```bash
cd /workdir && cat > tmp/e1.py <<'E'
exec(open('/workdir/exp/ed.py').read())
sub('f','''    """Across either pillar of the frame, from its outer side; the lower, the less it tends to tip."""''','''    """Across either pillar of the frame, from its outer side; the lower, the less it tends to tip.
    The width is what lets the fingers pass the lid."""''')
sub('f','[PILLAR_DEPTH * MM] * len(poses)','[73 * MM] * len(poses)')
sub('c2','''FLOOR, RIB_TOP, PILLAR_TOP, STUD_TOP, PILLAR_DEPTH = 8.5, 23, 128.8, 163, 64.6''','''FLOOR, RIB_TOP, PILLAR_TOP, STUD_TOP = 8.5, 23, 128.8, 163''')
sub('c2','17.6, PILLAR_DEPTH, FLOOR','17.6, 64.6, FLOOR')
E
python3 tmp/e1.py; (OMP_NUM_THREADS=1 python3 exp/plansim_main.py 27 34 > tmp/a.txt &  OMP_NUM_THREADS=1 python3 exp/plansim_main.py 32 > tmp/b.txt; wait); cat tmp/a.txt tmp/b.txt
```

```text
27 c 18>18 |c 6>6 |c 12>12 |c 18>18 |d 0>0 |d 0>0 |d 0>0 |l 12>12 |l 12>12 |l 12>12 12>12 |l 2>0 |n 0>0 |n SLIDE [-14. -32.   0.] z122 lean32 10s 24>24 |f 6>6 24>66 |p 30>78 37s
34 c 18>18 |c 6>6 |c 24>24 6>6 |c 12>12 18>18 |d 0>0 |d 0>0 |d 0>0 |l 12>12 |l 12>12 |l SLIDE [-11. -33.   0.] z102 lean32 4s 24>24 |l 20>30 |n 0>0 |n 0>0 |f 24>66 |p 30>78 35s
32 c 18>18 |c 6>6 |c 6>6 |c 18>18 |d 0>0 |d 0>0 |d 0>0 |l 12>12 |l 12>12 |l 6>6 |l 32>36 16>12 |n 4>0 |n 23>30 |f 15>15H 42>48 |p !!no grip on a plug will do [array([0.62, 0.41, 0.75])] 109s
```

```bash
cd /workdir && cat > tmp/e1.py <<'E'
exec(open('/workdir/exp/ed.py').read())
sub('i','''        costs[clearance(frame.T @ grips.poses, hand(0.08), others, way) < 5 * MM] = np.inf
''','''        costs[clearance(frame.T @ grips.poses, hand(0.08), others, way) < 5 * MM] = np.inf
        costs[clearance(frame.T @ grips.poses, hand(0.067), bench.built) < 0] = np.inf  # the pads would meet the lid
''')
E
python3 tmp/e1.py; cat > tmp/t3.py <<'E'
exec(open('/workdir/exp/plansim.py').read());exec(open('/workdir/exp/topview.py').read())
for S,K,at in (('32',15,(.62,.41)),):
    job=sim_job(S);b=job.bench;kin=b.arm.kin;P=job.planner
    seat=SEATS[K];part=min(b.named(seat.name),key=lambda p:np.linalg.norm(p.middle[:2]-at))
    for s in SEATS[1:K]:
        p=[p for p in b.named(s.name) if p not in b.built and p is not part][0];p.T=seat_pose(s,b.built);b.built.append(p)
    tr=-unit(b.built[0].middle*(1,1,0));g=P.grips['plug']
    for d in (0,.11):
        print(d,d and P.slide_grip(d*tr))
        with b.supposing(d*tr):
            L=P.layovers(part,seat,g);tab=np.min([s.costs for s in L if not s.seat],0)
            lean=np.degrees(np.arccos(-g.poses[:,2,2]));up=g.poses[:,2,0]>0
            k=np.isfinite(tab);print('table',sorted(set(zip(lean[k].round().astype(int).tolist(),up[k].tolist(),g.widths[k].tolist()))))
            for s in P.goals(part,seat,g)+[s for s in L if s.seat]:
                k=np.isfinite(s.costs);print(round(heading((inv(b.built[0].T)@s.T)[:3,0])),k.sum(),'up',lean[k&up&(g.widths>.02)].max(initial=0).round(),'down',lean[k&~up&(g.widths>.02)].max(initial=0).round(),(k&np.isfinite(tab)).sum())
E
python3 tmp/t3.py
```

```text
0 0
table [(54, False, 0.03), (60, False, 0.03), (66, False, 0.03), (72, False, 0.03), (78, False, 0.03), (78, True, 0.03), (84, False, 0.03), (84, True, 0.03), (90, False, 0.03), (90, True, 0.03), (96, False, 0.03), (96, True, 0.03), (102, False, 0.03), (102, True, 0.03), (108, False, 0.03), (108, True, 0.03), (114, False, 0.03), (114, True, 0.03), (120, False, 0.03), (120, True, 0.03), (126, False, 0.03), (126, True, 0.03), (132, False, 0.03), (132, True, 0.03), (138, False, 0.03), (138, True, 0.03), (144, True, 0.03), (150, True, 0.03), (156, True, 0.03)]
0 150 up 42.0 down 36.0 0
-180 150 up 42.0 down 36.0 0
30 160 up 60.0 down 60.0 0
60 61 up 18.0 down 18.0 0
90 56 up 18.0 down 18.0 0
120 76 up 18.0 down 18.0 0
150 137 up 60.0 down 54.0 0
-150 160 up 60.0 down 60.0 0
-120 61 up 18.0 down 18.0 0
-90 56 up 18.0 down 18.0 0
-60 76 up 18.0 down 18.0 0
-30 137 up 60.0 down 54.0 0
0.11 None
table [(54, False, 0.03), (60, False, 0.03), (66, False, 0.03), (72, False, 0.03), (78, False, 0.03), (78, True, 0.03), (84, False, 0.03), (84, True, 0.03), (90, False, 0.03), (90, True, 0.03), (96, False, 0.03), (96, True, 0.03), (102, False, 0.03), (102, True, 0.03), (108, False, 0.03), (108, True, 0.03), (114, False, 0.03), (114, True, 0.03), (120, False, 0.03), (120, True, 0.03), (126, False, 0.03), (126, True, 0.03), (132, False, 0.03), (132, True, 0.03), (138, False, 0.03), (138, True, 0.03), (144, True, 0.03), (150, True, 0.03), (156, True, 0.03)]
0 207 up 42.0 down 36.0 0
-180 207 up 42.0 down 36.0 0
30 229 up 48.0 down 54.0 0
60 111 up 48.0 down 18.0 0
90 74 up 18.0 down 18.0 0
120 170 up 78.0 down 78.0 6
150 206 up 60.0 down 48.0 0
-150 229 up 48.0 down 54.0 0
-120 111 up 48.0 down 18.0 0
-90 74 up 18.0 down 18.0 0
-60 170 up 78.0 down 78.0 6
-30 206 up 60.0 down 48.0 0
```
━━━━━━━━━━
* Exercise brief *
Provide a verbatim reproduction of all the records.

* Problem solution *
```bash
cd /workdir && cat > tmp/e1.py <<'E'
exec(open('/workdir/exp/ed.py').read())
sub('f','''    """Across either pillar of the frame, from its outer side; the lower, the less it tends to tip."""''','''    """Across either pillar of the frame, from its outer side; the lower, the less it tends to tip.
    The width is what lets the fingers pass the lid."""''')
sub('f','[PILLAR_DEPTH * MM] * len(poses)','[73 * MM] * len(poses)')
sub('c2','''FLOOR, RIB_TOP, PILLAR_TOP, STUD_TOP, PILLAR_DEPTH = 8.5, 23, 128.8, 163, 64.6''','''FLOOR, RIB_TOP, PILLAR_TOP, STUD_TOP = 8.5, 23, 128.8, 163''')
sub('c2','17.6, PILLAR_DEPTH, FLOOR','17.6, 64.6, FLOOR')
E
python3 tmp/e1.py; (OMP_NUM_THREADS=1 python3 exp/plansim_main.py 27 34 > tmp/a.txt &  OMP_NUM_THREADS=1 python3 exp/plansim_main.py 32 > tmp/b.txt; wait); cat tmp/a.txt tmp/b.txt
```

```text
27 c 18>18 |c 6>6 |c 12>12 |c 18>18 |d 0>0 |d 0>0 |d 0>0 |l 12>12 |l 12>12 |l 12>12 12>12 |l 2>0 |n 0>0 |n SLIDE [-14. -32.   0.] z122 lean32 10s 24>24 |f 6>6 24>66 |p 30>78 37s
34 c 18>18 |c 6>6 |c 24>24 6>6 |c 12>12 18>18 |d 0>0 |d 0>0 |d 0>0 |l 12>12 |l 12>12 |l SLIDE [-11. -33.   0.] z102 lean32 4s 24>24 |l 20>30 |n 0>0 |n 0>0 |f 24>66 |p 30>78 35s
32 c 18>18 |c 6>6 |c 6>6 |c 18>18 |d 0>0 |d 0>0 |d 0>0 |l 12>12 |l 12>12 |l 6>6 |l 32>36 16>12 |n 4>0 |n 23>30 |f 15>15H 42>48 |p !!no grip on a plug will do [array([0.62, 0.41, 0.75])] 109s
```

```bash
cd /workdir && cat > tmp/e1.py <<'E'
exec(open('/workdir/exp/ed.py').read())
sub('i','''        costs[clearance(frame.T @ grips.poses, hand(0.08), others, way) < 5 * MM] = np.inf
''','''        costs[clearance(frame.T @ grips.poses, hand(0.08), others, way) < 5 * MM] = np.inf
        costs[clearance(frame.T @ grips.poses, hand(0.067), bench.built) < 0] = np.inf  # the pads would meet the lid
''')
E
python3 tmp/e1.py; cat > tmp/t3.py <<'E'
exec(open('/workdir/exp/plansim.py').read());exec(open('/workdir/exp/topview.py').read())
for S,K,at in (('32',15,(.62,.41)),):
    job=sim_job(S);b=job.bench;kin=b.arm.kin;P=job.planner
    seat=SEATS[K];part=min(b.named(seat.name),key=lambda p:np.linalg.norm(p.middle[:2]-at))
    for s in SEATS[1:K]:
        p=[p for p in b.named(s.name) if p not in b.built and p is not part][0];p.T=seat_pose(s,b.built);b.built.append(p)
    tr=-unit(b.built[0].middle*(1,1,0));g=P.grips['plug']
    for d in (0,.11):
        print(d,d and P.slide_grip(d*tr))
        with b.supposing(d*tr):
            L=P.layovers(part,seat,g);tab=np.min([s.costs for s in L if not s.seat],0)
            lean=np.degrees(np.arccos(-g.poses[:,2,2]));up=g.poses[:,2,0]>0
            k=np.isfinite(tab);print('table',sorted(set(zip(lean[k].round().astype(int).tolist(),up[k].tolist(),g.widths[k].tolist()))))
            for s in P.goals(part,seat,g)+[s for s in L if s.seat]:
                k=np.isfinite(s.costs);print(round(heading((inv(b.built[0].T)@s.T)[:3,0])),k.sum(),'up',lean[k&up&(g.widths>.02)].max(initial=0).round(),'down',lean[k&~up&(g.widths>.02)].max(initial=0).round(),(k&np.isfinite(tab)).sum())
E
python3 tmp/t3.py
```

```text
0 0
table [(54, False, 0.03), (60, False, 0.03), (66, False, 0.03), (72, False, 0.03), (78, False, 0.03), (78, True, 0.03), (84, False, 0.03), (84, True, 0.03), (90, False, 0.03), (90, True, 0.03), (96, False, 0.03), (96, True, 0.03), (102, False, 0.03), (102, True, 0.03), (108, False, 0.03), (108, True, 0.03), (114, False, 0.03), (114, True, 0.03), (120, False, 0.03), (120, True, 0.03), (126, False, 0.03), (126, True, 0.03), (132, False, 0.03), (132, True, 0.03), (138, False, 0.03), (138, True, 0.03), (144, True, 0.03), (150, True, 0.03), (156, True, 0.03)]
0 150 up 42.0 down 36.0 0
-180 150 up 42.0 down 36.0 0
30 160 up 60.0 down 60.0 0
60 61 up 18.0 down 18.0 0
90 56 up 18.0 down 18.0 0
120 76 up 18.0 down 18.0 0
150 137 up 60.0 down 54.0 0
-150 160 up 60.0 down 60.0 0
-120 61 up 18.0 down 18.0 0
-90 56 up 18.0 down 18.0 0
-60 76 up 18.0 down 18.0 0
-30 137 up 60.0 down 54.0 0
0.11 None
table [(54, False, 0.03), (60, False, 0.03), (66, False, 0.03), (72, False, 0.03), (78, False, 0.03), (78, True, 0.03), (84, False, 0.03), (84, True, 0.03), (90, False, 0.03), (90, True, 0.03), (96, False, 0.03), (96, True, 0.03), (102, False, 0.03), (102, True, 0.03), (108, False, 0.03), (108, True, 0.03), (114, False, 0.03), (114, True, 0.03), (120, False, 0.03), (120, True, 0.03), (126, False, 0.03), (126, True, 0.03), (132, False, 0.03), (132, True, 0.03), (138, False, 0.03), (138, True, 0.03), (144, True, 0.03), (150, True, 0.03), (156, True, 0.03)]
0 207 up 42.0 down 36.0 0
-180 207 up 42.0 down 36.0 0
30 229 up 48.0 down 54.0 0
60 111 up 48.0 down 18.0 0
90 74 up 18.0 down 18.0 0
120 170 up 78.0 down 78.0 6
150 206 up 60.0 down 48.0 0
-150 229 up 48.0 down 54.0 0
-120 111 up 48.0 down 18.0 0
-90 74 up 18.0 down 18.0 0
-60 170 up 78.0 down 78.0 6
-30 206 up 60.0 down 48.0 0
```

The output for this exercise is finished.